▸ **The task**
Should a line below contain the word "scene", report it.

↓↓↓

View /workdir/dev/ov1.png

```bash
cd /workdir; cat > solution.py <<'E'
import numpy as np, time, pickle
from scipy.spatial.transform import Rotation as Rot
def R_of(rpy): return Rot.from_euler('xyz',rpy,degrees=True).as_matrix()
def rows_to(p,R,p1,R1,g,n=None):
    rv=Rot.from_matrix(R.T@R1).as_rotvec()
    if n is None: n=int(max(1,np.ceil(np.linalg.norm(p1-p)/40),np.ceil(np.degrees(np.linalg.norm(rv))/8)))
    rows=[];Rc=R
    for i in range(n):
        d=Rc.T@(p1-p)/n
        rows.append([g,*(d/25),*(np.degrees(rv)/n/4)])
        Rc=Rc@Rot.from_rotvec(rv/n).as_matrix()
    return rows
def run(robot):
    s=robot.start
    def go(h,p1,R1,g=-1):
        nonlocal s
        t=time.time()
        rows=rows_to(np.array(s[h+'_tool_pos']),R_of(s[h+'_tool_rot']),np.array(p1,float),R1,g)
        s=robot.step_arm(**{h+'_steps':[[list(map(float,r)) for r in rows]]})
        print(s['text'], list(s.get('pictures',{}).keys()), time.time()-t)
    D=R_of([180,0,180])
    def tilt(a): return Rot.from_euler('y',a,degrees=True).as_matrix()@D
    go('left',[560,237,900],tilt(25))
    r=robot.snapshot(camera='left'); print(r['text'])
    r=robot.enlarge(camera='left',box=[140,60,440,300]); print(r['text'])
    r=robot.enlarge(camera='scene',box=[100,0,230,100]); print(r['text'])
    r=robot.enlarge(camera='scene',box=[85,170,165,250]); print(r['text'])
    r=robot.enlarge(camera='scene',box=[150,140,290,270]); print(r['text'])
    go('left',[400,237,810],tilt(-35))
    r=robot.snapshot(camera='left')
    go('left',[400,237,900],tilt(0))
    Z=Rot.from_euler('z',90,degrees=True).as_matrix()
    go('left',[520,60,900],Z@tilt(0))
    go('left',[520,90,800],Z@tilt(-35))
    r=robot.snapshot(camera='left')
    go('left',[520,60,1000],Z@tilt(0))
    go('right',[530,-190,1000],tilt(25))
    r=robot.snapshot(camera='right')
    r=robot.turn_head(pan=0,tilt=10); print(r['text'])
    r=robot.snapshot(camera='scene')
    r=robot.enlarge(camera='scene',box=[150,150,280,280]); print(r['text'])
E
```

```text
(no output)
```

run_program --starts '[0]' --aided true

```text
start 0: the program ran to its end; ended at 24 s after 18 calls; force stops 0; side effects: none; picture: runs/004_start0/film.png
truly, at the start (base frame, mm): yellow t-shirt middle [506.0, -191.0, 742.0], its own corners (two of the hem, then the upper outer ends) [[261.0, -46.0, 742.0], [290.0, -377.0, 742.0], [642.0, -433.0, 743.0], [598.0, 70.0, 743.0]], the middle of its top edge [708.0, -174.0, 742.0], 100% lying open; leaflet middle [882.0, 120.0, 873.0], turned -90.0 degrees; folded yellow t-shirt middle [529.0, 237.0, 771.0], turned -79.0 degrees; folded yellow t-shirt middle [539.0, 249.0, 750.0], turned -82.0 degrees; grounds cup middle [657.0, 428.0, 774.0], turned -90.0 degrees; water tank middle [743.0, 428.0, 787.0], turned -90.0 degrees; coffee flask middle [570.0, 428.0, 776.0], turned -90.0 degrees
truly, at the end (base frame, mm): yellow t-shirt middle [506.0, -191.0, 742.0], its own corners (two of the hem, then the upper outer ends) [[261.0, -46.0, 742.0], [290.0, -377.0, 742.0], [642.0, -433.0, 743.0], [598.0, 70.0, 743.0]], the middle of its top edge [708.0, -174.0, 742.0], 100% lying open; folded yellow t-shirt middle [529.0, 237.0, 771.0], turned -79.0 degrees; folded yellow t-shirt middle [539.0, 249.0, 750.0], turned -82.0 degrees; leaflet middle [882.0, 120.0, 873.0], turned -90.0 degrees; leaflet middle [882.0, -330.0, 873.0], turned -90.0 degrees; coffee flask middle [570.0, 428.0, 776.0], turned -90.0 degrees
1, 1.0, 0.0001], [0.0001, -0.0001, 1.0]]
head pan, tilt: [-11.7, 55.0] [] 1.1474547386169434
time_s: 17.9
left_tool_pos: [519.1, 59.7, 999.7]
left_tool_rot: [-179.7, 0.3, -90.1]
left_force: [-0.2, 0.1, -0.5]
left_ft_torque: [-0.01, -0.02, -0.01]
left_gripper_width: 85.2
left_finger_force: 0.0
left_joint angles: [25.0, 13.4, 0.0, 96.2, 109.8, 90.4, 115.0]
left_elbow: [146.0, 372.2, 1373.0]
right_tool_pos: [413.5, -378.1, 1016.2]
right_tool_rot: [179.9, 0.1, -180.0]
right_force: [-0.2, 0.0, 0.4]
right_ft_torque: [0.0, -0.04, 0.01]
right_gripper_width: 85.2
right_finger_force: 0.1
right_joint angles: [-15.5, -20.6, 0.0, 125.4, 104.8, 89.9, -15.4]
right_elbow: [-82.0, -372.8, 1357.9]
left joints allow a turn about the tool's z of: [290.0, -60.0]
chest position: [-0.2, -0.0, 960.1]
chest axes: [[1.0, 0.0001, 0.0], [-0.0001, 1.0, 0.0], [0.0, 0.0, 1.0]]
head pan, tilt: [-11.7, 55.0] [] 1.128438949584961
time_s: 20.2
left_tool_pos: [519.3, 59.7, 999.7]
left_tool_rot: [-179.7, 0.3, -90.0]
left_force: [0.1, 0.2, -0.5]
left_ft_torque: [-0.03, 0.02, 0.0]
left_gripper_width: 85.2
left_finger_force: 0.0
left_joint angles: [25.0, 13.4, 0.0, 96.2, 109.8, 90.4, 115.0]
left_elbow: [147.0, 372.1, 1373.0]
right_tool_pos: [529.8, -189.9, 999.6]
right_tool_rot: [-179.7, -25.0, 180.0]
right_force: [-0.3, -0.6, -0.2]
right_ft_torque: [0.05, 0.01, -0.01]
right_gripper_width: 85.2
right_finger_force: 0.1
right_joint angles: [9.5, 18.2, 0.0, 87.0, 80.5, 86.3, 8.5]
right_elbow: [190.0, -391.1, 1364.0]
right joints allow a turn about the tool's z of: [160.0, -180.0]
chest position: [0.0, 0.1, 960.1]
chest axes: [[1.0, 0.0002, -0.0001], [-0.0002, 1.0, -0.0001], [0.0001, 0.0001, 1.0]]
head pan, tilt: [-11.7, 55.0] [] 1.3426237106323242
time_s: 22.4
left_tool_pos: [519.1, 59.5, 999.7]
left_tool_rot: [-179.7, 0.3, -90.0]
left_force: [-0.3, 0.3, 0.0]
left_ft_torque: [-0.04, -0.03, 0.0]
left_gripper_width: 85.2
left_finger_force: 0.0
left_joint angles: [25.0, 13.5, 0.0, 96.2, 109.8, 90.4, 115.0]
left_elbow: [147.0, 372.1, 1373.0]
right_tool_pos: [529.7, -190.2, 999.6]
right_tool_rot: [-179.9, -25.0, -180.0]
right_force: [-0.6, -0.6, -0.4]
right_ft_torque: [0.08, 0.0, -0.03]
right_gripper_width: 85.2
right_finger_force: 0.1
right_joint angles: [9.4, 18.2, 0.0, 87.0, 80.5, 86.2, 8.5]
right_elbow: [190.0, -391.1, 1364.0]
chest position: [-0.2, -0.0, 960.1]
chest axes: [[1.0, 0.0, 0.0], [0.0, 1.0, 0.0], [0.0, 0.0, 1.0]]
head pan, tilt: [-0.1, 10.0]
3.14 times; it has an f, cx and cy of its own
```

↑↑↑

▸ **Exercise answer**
    r=robot.enlarge(camera='scene',box=[100,0,230,100]); print(r['text'])
    r=robot.enlarge(camera='scene',box=[85,170,165,250]); print(r['text'])
    r=robot.enlarge(camera='scene',box=[150,140,290,270]); print(r['text'])
    r=robot.snapshot(camera='scene')
    r=robot.enlarge(camera='scene',box=[150,150,280,280]); print(r['text'])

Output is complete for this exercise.